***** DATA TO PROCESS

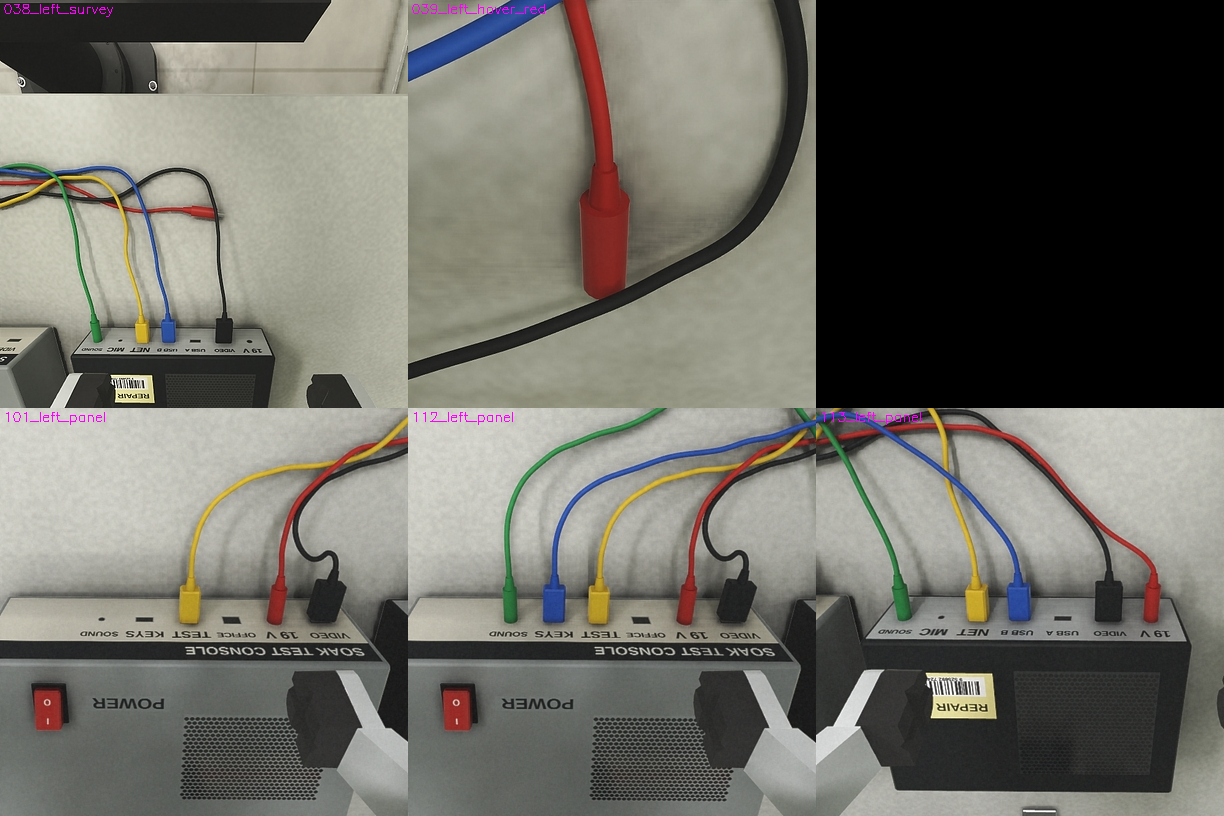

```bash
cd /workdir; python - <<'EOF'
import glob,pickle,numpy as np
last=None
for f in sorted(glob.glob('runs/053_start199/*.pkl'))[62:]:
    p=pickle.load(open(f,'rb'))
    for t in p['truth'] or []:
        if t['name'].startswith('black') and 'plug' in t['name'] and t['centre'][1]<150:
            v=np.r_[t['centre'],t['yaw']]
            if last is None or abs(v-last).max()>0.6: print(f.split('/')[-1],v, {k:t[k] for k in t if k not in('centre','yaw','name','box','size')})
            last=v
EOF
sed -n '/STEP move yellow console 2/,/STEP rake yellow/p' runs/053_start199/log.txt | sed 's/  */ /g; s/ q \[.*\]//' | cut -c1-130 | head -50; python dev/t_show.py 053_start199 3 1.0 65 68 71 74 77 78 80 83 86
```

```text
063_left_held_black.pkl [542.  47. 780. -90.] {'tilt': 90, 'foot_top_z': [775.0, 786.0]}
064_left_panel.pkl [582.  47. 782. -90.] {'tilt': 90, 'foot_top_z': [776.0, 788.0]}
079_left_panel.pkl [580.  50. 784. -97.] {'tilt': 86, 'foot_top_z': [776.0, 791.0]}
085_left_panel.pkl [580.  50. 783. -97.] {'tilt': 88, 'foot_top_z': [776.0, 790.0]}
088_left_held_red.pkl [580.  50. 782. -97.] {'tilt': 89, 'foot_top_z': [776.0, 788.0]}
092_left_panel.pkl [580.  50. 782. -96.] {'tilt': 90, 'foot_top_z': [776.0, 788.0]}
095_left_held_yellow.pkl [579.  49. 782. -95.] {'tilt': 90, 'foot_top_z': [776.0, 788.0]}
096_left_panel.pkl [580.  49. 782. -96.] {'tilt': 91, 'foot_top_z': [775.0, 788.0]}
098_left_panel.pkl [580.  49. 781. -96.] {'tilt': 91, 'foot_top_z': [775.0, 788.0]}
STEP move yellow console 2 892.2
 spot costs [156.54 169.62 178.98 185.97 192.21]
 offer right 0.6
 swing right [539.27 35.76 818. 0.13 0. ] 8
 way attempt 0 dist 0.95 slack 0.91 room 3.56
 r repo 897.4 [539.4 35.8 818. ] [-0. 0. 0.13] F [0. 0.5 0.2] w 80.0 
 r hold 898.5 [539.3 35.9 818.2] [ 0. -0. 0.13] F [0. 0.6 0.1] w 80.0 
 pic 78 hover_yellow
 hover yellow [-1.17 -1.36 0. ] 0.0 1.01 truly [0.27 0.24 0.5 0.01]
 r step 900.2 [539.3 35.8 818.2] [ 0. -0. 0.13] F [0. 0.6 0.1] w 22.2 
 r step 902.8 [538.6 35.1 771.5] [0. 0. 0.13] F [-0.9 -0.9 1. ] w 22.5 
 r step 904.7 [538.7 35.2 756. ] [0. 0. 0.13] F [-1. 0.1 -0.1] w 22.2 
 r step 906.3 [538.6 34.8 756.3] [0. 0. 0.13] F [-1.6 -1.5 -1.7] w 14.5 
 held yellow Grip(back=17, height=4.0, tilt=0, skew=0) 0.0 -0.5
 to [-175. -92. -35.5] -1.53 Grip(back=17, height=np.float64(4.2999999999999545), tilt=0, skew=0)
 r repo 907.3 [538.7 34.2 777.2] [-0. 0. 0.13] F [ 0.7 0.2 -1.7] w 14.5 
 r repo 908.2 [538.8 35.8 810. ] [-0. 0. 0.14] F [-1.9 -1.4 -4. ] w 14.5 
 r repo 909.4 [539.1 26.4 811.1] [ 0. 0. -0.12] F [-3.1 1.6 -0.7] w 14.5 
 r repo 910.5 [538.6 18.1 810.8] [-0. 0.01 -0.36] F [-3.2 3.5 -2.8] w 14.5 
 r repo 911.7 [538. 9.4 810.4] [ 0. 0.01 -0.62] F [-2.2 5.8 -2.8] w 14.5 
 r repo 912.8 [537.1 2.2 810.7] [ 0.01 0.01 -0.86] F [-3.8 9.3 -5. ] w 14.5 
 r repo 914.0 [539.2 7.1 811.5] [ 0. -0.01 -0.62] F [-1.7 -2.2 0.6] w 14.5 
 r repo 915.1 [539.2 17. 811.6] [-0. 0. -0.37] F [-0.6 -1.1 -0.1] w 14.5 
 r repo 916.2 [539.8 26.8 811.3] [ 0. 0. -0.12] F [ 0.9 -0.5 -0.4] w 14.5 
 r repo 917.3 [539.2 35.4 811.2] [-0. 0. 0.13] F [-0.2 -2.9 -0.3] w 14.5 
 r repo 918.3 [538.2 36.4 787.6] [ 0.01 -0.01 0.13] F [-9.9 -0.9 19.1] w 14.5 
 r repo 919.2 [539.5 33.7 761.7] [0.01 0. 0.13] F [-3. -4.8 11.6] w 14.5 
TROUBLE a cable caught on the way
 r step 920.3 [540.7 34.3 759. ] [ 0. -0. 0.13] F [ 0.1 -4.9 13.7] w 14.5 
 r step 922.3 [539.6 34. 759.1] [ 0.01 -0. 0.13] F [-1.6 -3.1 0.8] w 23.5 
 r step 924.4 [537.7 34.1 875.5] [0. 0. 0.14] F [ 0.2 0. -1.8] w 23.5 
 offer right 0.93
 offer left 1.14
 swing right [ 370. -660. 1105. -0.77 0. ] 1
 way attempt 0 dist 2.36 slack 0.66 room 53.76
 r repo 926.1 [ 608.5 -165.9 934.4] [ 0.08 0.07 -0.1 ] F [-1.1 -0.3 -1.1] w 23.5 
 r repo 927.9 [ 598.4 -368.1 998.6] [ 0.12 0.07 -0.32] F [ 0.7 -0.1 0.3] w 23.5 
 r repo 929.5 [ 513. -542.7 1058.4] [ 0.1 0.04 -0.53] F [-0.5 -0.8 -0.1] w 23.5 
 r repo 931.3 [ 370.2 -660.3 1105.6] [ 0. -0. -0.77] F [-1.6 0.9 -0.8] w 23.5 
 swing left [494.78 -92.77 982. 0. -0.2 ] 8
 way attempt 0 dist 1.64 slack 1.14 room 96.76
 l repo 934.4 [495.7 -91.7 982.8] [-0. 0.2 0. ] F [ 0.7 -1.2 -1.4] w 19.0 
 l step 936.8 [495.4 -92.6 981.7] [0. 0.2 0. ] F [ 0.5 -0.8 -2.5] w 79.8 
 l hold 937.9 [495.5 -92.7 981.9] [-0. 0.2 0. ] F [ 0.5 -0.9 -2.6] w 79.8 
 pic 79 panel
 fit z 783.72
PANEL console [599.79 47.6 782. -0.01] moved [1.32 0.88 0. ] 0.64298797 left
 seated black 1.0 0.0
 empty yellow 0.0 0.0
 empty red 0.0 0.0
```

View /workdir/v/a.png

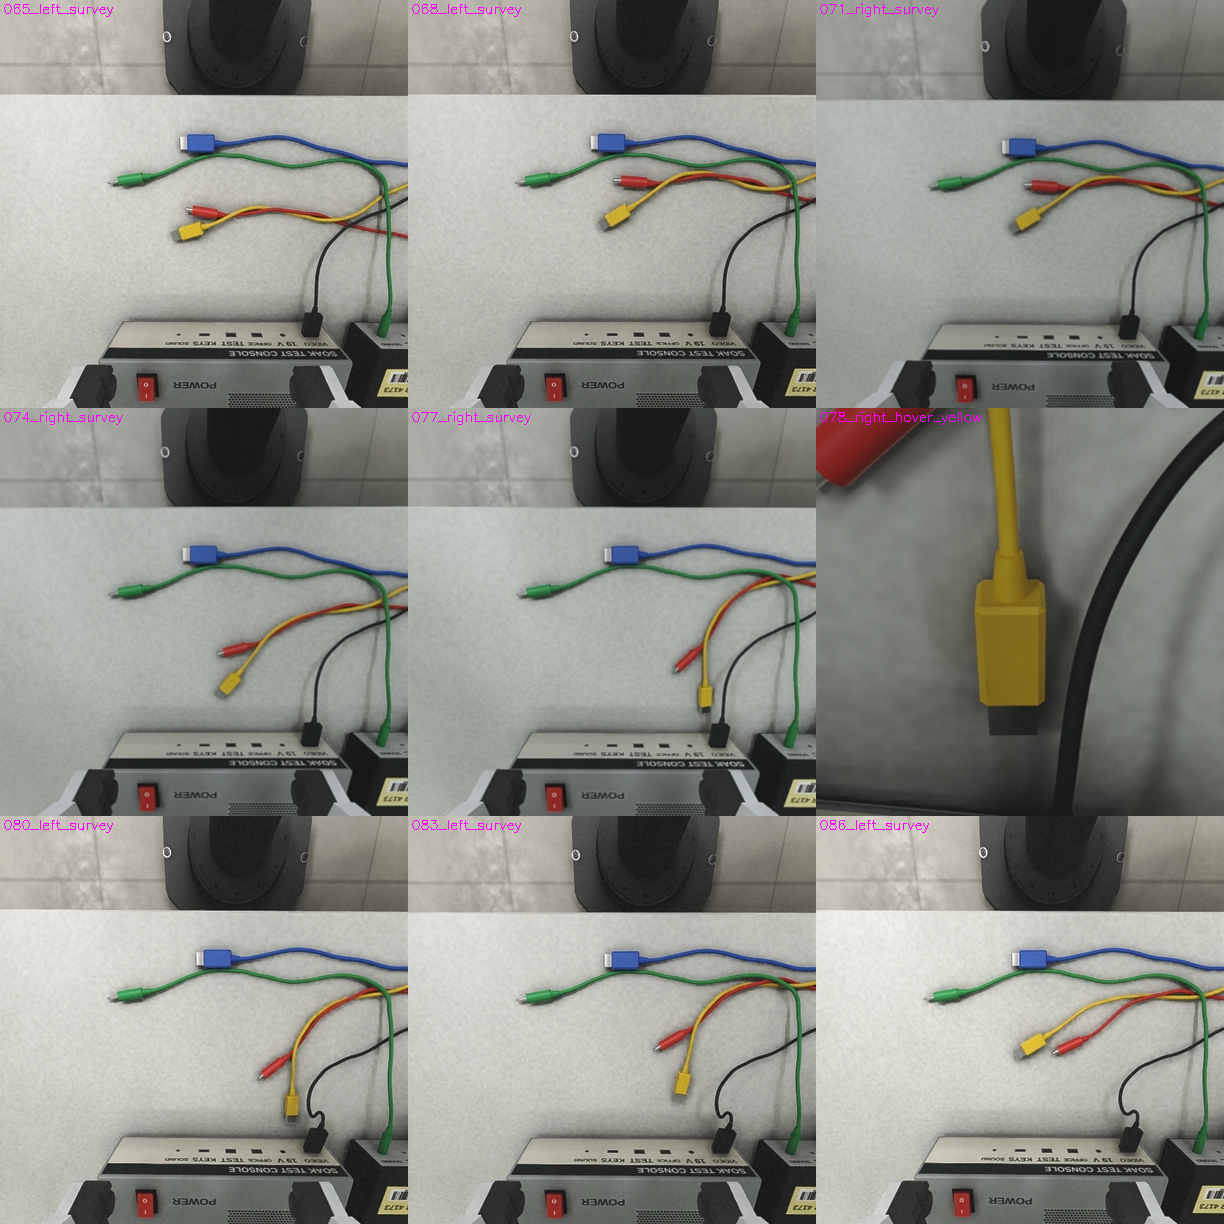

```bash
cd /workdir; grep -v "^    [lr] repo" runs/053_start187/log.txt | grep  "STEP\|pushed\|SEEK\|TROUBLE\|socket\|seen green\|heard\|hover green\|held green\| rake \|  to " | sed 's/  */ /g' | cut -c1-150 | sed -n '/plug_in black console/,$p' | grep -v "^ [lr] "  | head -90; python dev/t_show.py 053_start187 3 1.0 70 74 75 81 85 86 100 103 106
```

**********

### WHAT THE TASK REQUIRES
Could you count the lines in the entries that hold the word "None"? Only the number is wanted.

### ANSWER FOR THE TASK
2